There was a set of keys inside, resting on a small shelf along one side of the wall. Two wrenches, a small portable LED lamp, and a cordless phone still docked in its station were lined up next to the keys. It was crowded at first, but they had managed to cram inside and swing the door shut, the handle spinning automatically as soon as the latch caught, and Blaine heard at least three locks snapping into place, one after another. The walls were so thick the room barely shook when the ghouls crashed pointlessly against it. The noises from outside came through two air vents—oval-shaped holes with mesh wiring about two inches wide—along the sides.
It was a safe room.
And it was well-hidden, too. It was only after retreating all the way into the back of the closet that they had even stumbled across it. At first he had been perplexed, but that had changed quickly when he realized what he was looking at.
Blaine had never actually seen a safe room in person, but he had seen schematics. This one wasn’t the most expensive or elaborate, but it clearly served its purpose well enough—it kept things out. The wrenches, he concluded, were for the bolts connecting the pieces of the room together.

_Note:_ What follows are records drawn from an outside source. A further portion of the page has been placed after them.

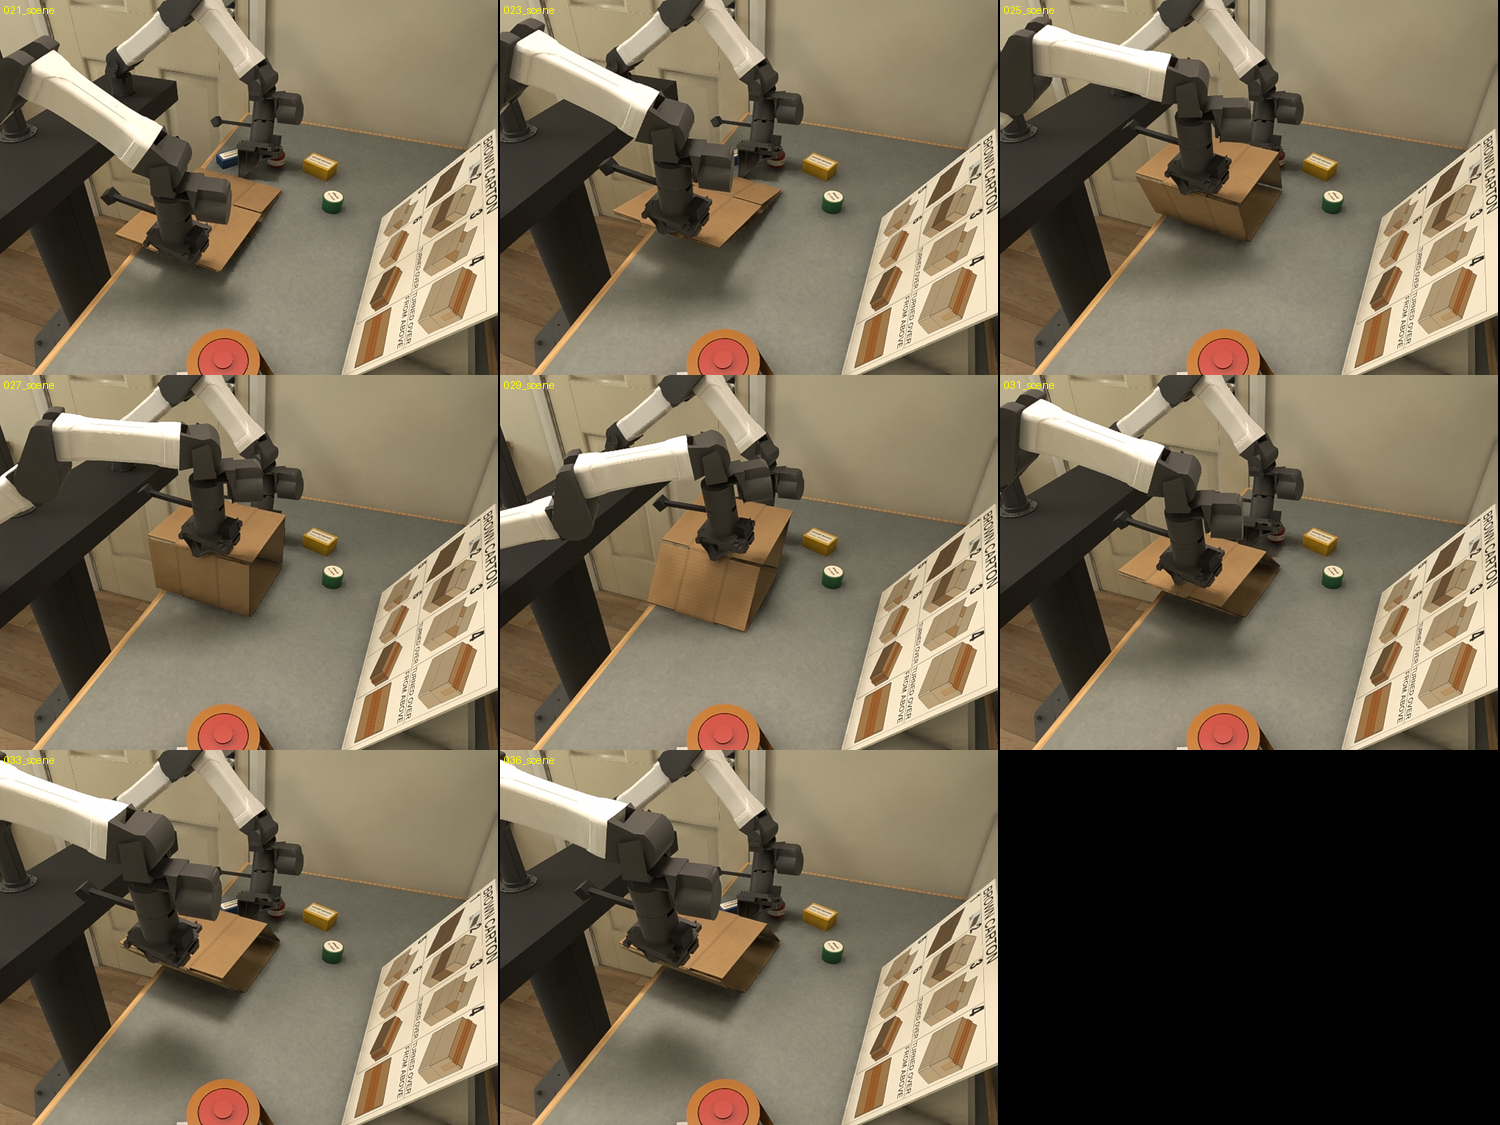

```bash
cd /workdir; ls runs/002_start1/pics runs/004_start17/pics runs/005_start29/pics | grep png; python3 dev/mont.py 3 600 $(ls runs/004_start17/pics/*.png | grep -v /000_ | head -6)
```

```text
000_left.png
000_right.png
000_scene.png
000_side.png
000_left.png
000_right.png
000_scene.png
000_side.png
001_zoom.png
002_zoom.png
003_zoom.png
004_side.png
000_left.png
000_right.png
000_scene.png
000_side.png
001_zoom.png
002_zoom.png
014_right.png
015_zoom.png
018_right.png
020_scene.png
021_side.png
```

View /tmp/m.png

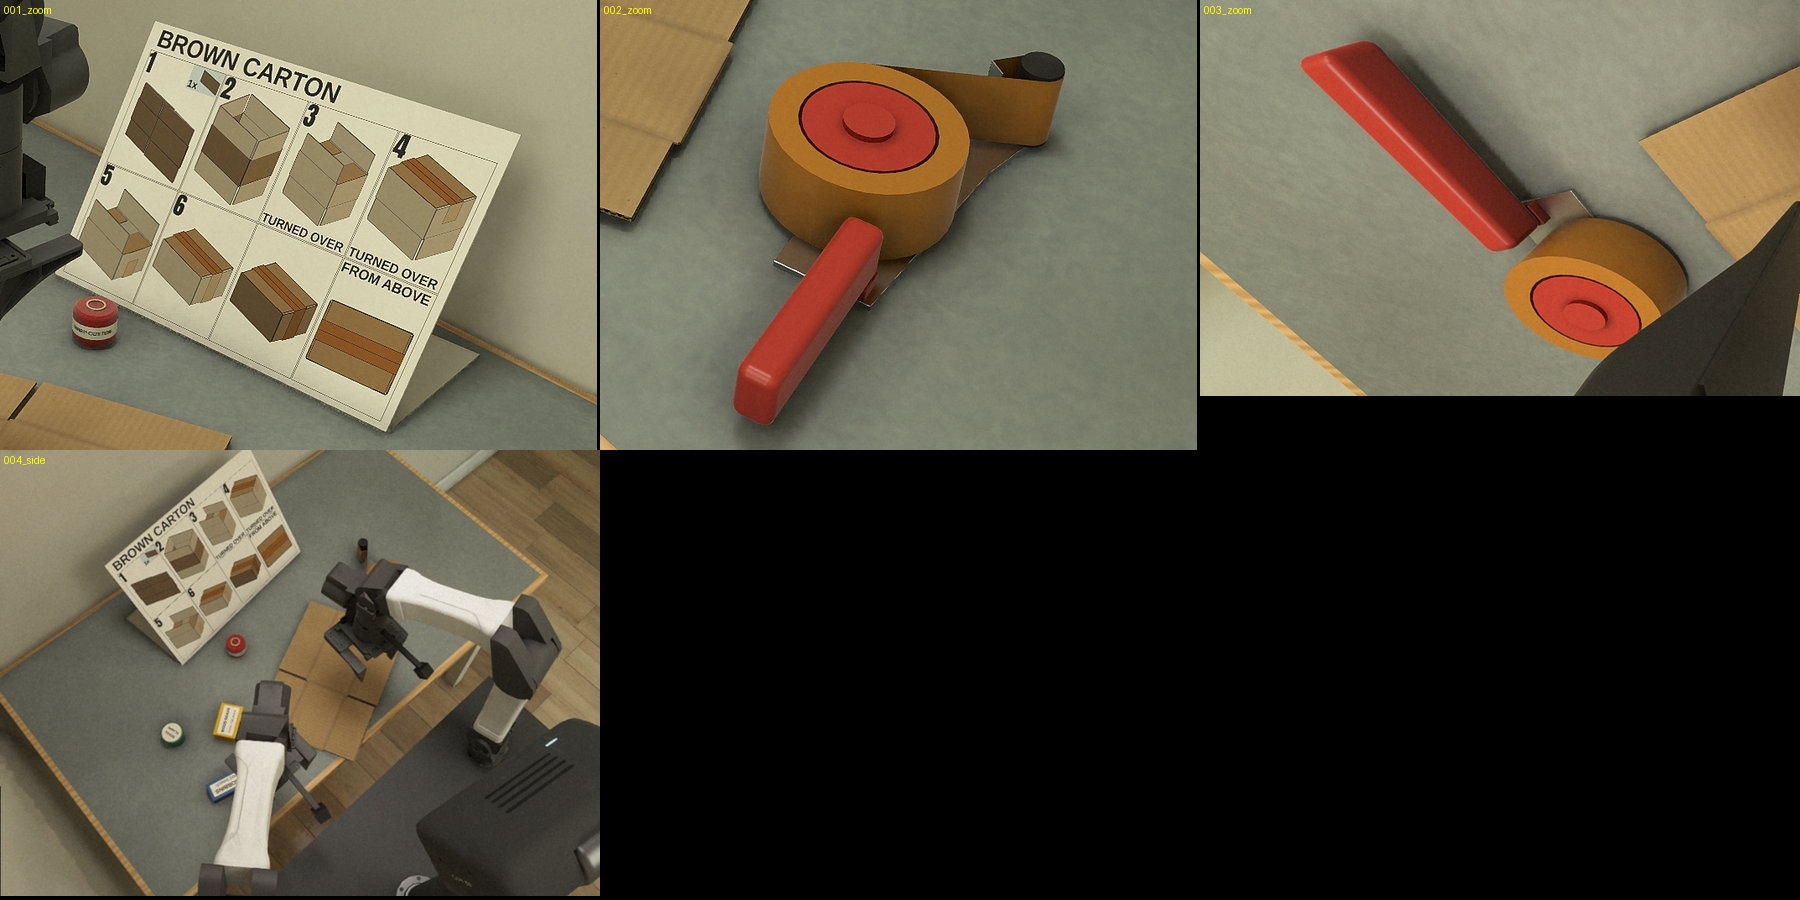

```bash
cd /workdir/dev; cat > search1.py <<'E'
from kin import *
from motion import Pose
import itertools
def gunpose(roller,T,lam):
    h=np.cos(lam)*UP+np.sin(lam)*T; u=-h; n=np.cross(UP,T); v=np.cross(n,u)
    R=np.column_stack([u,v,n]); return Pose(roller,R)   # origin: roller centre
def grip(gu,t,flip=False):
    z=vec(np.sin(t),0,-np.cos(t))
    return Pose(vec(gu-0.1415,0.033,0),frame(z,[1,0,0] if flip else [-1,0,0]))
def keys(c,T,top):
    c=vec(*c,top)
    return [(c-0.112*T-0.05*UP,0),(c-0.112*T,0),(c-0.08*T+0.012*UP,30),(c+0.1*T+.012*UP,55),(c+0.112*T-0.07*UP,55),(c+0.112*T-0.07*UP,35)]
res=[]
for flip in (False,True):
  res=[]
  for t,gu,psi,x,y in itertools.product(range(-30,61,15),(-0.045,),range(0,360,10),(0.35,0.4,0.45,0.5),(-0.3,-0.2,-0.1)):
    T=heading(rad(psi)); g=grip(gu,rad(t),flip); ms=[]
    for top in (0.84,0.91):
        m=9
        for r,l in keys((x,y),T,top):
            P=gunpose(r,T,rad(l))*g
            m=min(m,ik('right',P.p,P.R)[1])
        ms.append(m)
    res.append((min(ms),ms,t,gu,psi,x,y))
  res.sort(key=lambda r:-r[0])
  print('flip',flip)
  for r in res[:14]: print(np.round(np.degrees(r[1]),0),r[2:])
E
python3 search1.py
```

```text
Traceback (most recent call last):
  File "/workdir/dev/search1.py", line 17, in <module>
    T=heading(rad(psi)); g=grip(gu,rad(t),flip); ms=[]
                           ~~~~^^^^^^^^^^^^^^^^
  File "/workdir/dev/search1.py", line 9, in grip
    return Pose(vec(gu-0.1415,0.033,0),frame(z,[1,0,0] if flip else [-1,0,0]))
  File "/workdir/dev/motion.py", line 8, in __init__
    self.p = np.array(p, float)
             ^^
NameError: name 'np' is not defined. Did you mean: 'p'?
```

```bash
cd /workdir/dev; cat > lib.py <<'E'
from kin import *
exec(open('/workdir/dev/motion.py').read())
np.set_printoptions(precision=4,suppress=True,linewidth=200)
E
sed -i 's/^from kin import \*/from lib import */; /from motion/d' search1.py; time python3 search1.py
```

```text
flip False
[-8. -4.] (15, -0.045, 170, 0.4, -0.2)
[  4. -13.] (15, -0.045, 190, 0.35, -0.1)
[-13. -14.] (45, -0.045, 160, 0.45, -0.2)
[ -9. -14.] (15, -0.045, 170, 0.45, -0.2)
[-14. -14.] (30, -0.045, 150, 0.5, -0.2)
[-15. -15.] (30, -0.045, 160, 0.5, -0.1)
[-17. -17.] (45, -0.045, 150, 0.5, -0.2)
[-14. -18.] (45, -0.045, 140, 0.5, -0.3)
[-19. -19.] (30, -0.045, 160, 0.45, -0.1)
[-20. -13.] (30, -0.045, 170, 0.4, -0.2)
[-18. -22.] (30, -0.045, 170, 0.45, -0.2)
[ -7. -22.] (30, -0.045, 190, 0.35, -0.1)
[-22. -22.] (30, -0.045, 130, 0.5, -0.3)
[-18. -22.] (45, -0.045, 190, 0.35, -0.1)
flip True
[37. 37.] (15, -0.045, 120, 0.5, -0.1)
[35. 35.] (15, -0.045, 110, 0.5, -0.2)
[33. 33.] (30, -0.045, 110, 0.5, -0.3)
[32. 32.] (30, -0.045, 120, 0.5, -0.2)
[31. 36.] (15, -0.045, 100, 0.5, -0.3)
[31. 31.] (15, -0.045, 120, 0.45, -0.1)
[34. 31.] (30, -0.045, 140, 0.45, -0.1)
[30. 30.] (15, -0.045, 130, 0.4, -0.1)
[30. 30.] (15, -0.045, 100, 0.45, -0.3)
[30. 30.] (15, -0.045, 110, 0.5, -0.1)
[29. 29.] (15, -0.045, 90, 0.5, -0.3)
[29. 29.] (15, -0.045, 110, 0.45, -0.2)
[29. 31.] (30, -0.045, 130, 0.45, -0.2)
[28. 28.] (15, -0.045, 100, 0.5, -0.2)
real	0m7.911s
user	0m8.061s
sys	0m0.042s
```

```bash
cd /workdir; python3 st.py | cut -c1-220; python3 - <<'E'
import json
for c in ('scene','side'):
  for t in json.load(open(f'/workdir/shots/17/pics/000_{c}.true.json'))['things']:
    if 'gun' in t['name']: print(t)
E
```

Blaine turned off the LED lamp sometime during the night. He didn’t need it to hear the ghouls outside, thumping against the door a few feet from him. They couldn’t get to the air vents because the back part of the safe room was embedded within the wall itself. Blaine guessed the homeowners had assembled it piece by piece, another major draw of the simple design.
There was nothing about the pink bedroom to suggest its owner needed a safe room. He wondered if there were other rooms like this installed in the other bedrooms. Will and the others hadn’t seen it when they were here yesterday, but they hadn’t really searched. Blaine had seen their crates—they had enough clothes for a few lifetimes.
The ghouls kept pounding on the door for what seemed like hours, long after Blaine and Sandra had retreated inside. Blaine listened, feeling the slight (very slight) vibrations from every impact. They attacked for hours on end, well into the night and early morning hours.
Then, finally, they just stopped.
By then, Blaine had been forcing himself to stay awake, but his side had begun hurting again, and he felt sore all over. His pills were outside, along with everything else. He closed his eyes, intending to only take a brief nap, but ended up falling asleep with Sandra’s head in his lap.
*
He opened his eyes to find Sandra standing in front of him, looking through a peephole in the door. Though he had no way of knowing for sure, he was certain it was daylight outside. It was one of those things his body just knew without actually seeing, an evolution of living in a world where darkness brought death.
The LED lamp was on and Blaine could make out Sandra’s tall frame, which put her just under the vault ceiling.
She looked over her shoulder and smiled, radiant even against the unnaturally bright light. “We made it.”
“We did,” he smiled back.
Jesus, my body feels like it’s on fire.
He managed to suppress the grimace so she wouldn’t see. “See anything out there?”
“Not much. There are clothes over the peephole.”
“Can you open it?”
“I don’t know.” Sandra looked around the polished steel interior of their surroundings. “What is this place, anyway?”
“It’s a safe room.”
“How do you know?”
“I’ve seen one before. Duncan, this guy I used to work with, had catalogs of the stuff. He was going to get into the business of installing safe rooms for rich people across town. Said they all wanted one after 9/11.”
“You think the other rooms have one, too?”
“Probably. Unless the daughter is just a special case.”
“How do you drag something this heavy up here?”
“You don’t have to. You can install them section-by-section. You can even expand it out the back just by buying more sections.”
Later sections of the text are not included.